No estaba encorvado, apenas tenía canas y vestía la sonrisa de infante; siempre se le distinguía por el armónico choque que nacía entre sus ojos azul cielo y su pelo negro como el carbón, aunque a su edad son las historietas que él cuenta sobre sí missmo lo que realmente engatusa al resto para esucharlo como si fuera un audiolibro. Puedes haber vivido en mil trincheras y subido cientos de montañas, pero nadie lo sabrá si no se lo expones de forma elegante y entretenida, y Juanito sabía, sin duda alguna, como hacerlo. Si bien es cierto que ya no lucía ese porte joven que solía encandilar a las niñas de la plaza cuando era un mozuelo, él sigue siendo el dueño de aquel lugar, de esa acogedora plaza y esa gente que lo ha visto crecer y convertirse en un abuelo entrañable con numerosas anécdotas que compartir.

Este señor era tan carismático que no tardabas un segundo en reconocer que, si tronaban las calles por el sonido de un motor viejo y carraspeante, podías saber a ciencia cierta que Juanito ya se había levantado y que se paseaba con su Peugeot 306 grisáceo al que aún exhibía como un bólido recién salido de fábrica. Eso sí, no le quitemos el mérito a esta labor. Eran las ocho y media exactas, ni una décima arriba o abajo, y todos se ponían en planta gracias a él. El tiempo había pasado, pero, de un modo u otro, él seguía siendo el mismo chico responsable que no faltaba a ni una clase, y todo el mundo podía verlo. Un niño que, cabe mencionar, al juguetear no lo hacía solo, sino que una criatura de patas cariñosas le acompañaba a cada zancada.

No había una vez que por la ventanilla del coche se asomaba el hocico de la bestia con la que Juanito se crió, un pastor alemán que le regalaron sus padres cuando apenas había acabado la licenciatura. Se sintió tan afortunado de aquel gesto que lo nombró tras el perro que su padre había tenido igualmente en su infancia: Marcos. Un nombre que algunos creen estar relacionado con la valentía y el deseo de abarcar cosas grandes, cualidades que a mi parecer se entrelazan bastante bien con los rasgos de nuestro querido Juan, pero volvamos a hablar de él y de su vida, pues seguro podéis aprender algo útil de esta humilde historia.

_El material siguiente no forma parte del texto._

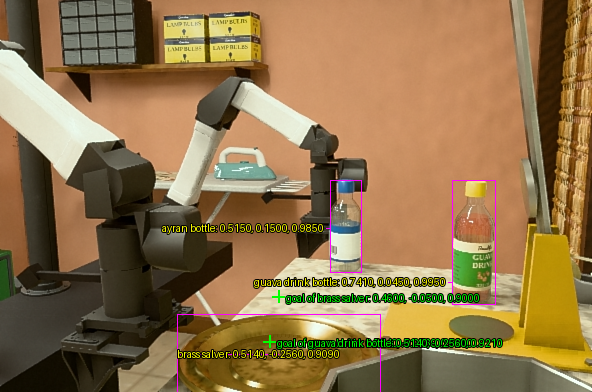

Cuando ya se cansaba de patrullar con su flamante coche francés, aparcaba, con una parsimonia digna de una monje, en el espacio que se le tenía reservado a los miembros de la peña de su equipo de fútbol . Porque sí, ser joven de espíritu también implicaba vivir cada momento al máximo y con toda la atención posible, incluyendo así, actos tan cotidianos como aparcar un coche. De todas formas, la gente lo respetaba, por su nobleza y otras virtudes que ya os he comentado; así que, sabía que la gente no lo fusilaría a gritos críticos por tardar un par de segundos más en girar un par de ruedas. Al terminar, salía con su perro, siempre de copiloto, y andaban juntos hasta el local en el que, como os he dicho, disfrutaba de un cortado al sol. A veces, se le sumaba al plan su amigo de la infancia, casi hermanos ya, llamado Jose, aunque, a decir verdad, todo el mundo le conocía por Josecito, haciendo referencia a las travesuras que hacía el dúo cuando eran chicos, "Josecito y Juanito", trayendo a colación, al mismo tiempo, las aventuras de los famosos Zipi y Zape.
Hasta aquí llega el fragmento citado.